Así que poco a poco, en un esfuerzo titánico, fui hablando con los más importantes. Mamá, hermanos, papá. Amigas más cercanas: Andrea, Letizia y, años después, Valentina y su familia.

Todas las reacciones fueron sorprendentes por parecidas: como seas te quiero. Ese fue el mensaje que recibí en cada conversación.

Sin duda, mi experiencia es excepcional.

Por estas respuestas fui lentamente recobrando el valor perdido. El miedo se fue disipando, se volvía nada. El apoyo que encontré se convirtió en jarabe, en la cura de mis cuerdas vocales. Y el silencio se fue quebrando.

Con el respaldo de mis seres queridos, la opinión de los demás perdía importancia, se hizo más fácil decir mi verdad. Dejé de ocultarla.

Más que eso, la hice pública. Y en este blog escribí artículos como A pesar de mi madre me gradué y Los homosexuales también van al cielo, que me dieron la oportunidad de escuchar agradecimientos por parte de muchachos del pueblo donde vive mi abuela. Uno de ellos me confesó que había encontrado el valor en mis escritos para hablar con sus padres acerca de sus preferencias sexuales.

En ese momento comencé a tener la sospecha de que recuperaba la voz.

Por eso no hice caso a otros comentarios que llegaron más adelante. Sugerencias… “podrías ser menos directa”, “no te conviene ser tan obvia, te lo digo por tu bien”, “se te cierran puertas”.

Era gente que me quería y, sin duda, no les faltaba buena intención. Eran voces que salían del interior de personas que aprendieron a callar y se convencieron de que funcionaba.  

Incluso es probable que hayan tenido razón. Posiblemente se cierren algunas puertas pero, quién sabe, quizá por el mismo motivo se abran otras. Ya ven que puertas hay de todos los tipos.

No estoy sola, hay más personas que han decidido hablar.

Así fue que me enteré de un suceso en extremo lamentable ocurrido hace unos días en Caracas, específicamente en un local llamado Pisko Bar, ubicado en el Centro Comercial San Ignacio.

En ese lugar fueron agredidas -verbal y físicamente- por el personal de seguridad -avalados por el encargado- dos chicas por ser lesbianas.

¿Los vigilantes actuaron de esa manera por homofobia?
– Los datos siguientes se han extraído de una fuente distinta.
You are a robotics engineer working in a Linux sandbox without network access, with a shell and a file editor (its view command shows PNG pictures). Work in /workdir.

No, la homofobia sola es otra cosa. Cada quien decide -o no- qué detestar. Todos tenemos nuestros rechazos pero no por eso llegamos al extremo de agredir, de golpear a quien no nos gusta.

Lo hicieron por delincuentes, por bestias. Habrían actuado de la misma forma con cualquier persona que consideraran desprotegida.

No podemos olvidar, sin embargo, que tanto la violencia como la discriminación están condenadas por nuestras leyes, empezando por la Constitución de la República. Y aunque es verdad que la justicia en este país está muy mal administrada, existen mecanismos para encausarla.

En este caso particular, como en muchísimos otros, sus víctimas -tengo entendido- no han querido seguir ningún proceso legal, pero por otro lado, a diferencia de tantos otros casos, a esta historia sí se le dio voz, fue contada por Diego Vega en @UB_Magazine. 

Por eso llegó a mí. A mí que conozco muy de cerca la verdad de su relato puesto que en no pocas ocasiones me he visto en situaciones ligeramente parecidas, debiendo defenderme alegando leyes, invocando un título que ejerzo, usando la fuerza de mi voz.

Esta voz que ahora sumo a las de Andrea y Clara para que su historia llegue a más gente.

Por ellas, por mí y, sobre todo, por aquellos que nunca han hablado y que posiblemente nunca hablarán, puesto que en algún momento alguien apagó sus voces.

Con esta voz pido a todos los que me lean que no acudan a lugares que promuevan el rechazo, la violencia, el odio.

Y, específicamente, en esta ocasión les pido, que jamás entren a ese nefasto local llamado Pisko Bar.